Green then signed with the Manly Warringah Sea Eagles for a two-year deal, forming a halves combination with Daly Cherry-Evans.

On 20 November 2017, Green was released from the second and final year of his contract with Manly to join the New Zealand Warriors on a three-year deal.

On 4 August 2020, Green joined the Newcastle Knights mid-season to play out the rest of the 2020 season. Upon joining Newcastle, Green equalled both Darrien Doherty and Tyran Smith's record for most NRL club's played for with Newcastle being his seventh club. He played his first game for the club in round 13 against the Wests Tigers, with the Knights winning the game 44-4. During his third game for the Knights against the North Queensland Cowboys, Green ruptured his anterior cruciate ligament, ending his season.

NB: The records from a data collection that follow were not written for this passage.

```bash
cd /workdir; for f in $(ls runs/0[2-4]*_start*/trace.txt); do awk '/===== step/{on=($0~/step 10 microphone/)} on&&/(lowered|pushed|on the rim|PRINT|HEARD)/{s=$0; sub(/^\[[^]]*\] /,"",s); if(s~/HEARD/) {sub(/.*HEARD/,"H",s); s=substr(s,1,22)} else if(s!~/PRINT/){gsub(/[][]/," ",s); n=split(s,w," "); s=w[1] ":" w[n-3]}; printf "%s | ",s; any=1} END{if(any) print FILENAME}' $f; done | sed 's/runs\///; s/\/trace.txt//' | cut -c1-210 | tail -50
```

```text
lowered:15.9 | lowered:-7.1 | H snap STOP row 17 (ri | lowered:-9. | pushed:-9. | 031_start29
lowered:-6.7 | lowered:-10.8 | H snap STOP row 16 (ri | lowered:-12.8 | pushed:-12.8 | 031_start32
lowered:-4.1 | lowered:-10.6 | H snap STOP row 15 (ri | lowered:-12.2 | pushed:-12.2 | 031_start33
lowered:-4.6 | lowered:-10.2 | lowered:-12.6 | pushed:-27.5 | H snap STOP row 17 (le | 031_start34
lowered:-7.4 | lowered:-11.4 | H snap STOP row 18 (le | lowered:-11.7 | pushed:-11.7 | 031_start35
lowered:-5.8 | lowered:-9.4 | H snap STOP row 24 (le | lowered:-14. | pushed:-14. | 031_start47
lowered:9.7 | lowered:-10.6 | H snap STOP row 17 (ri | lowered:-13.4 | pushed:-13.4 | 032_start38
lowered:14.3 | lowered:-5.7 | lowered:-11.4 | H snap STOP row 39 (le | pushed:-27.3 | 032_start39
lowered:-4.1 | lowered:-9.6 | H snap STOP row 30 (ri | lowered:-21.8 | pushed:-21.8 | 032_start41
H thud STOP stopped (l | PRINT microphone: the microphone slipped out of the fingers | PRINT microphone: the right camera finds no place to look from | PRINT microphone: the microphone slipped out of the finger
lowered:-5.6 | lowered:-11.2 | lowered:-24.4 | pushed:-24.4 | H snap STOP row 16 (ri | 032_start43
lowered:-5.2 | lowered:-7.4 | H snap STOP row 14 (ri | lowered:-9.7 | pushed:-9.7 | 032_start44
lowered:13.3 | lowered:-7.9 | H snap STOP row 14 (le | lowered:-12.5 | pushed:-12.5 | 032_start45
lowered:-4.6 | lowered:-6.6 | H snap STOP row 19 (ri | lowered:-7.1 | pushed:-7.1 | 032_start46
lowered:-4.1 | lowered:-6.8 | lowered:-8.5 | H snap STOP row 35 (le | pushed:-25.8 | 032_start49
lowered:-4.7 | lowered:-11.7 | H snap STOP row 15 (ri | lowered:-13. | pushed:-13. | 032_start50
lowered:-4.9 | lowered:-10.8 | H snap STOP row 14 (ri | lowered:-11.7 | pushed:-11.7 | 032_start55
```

On 26 August 2020, Green signed a one-year contract with the Canterbury-Bankstown Bulldogs for the 2021 season. He was then released from his contract with Canterbury-Bankstown, after they had signed Kyle Flanagan, with Green returning to Newcastle on a one-year deal for 2021.

Green made his return to the field for the Newcastle club in round 4 of the 2021 season. He played in five more games before announcing his immediate retirement from rugby league.

===Honours===
2004 – Australia national schoolboys rugby league team

2013 – Winner Super League Grand Final – Wigan Warriors

2013 – Winner Harry Sunderland Trophy – Wigan Warriors

2013 – Winner Challenge Cup – Wigan Warriors

2014 – Runner-up Super League Grand Final – Wigan Warriors

2016 – NRL Minor Premiers – Melbourne Storm

2016 – Runner-up NRL Grand Final – Melbourne Storm

==Coaching career==
On 11 June 2021, Green was appointed as the head coach for the inaugural Newcastle Knights NRLW team, one of the 3 new clubs competing in 2021 NRLW Premiership. Ultimately, Green never had the opportunity to coach the Knights' NRLW team, instead accepting a role with the Knights' NRL team before the delayed 2021 NRL Women's season commenced.

On 3 November 2025, the Cowboys announced that Green joined the coaching staff as an assistant.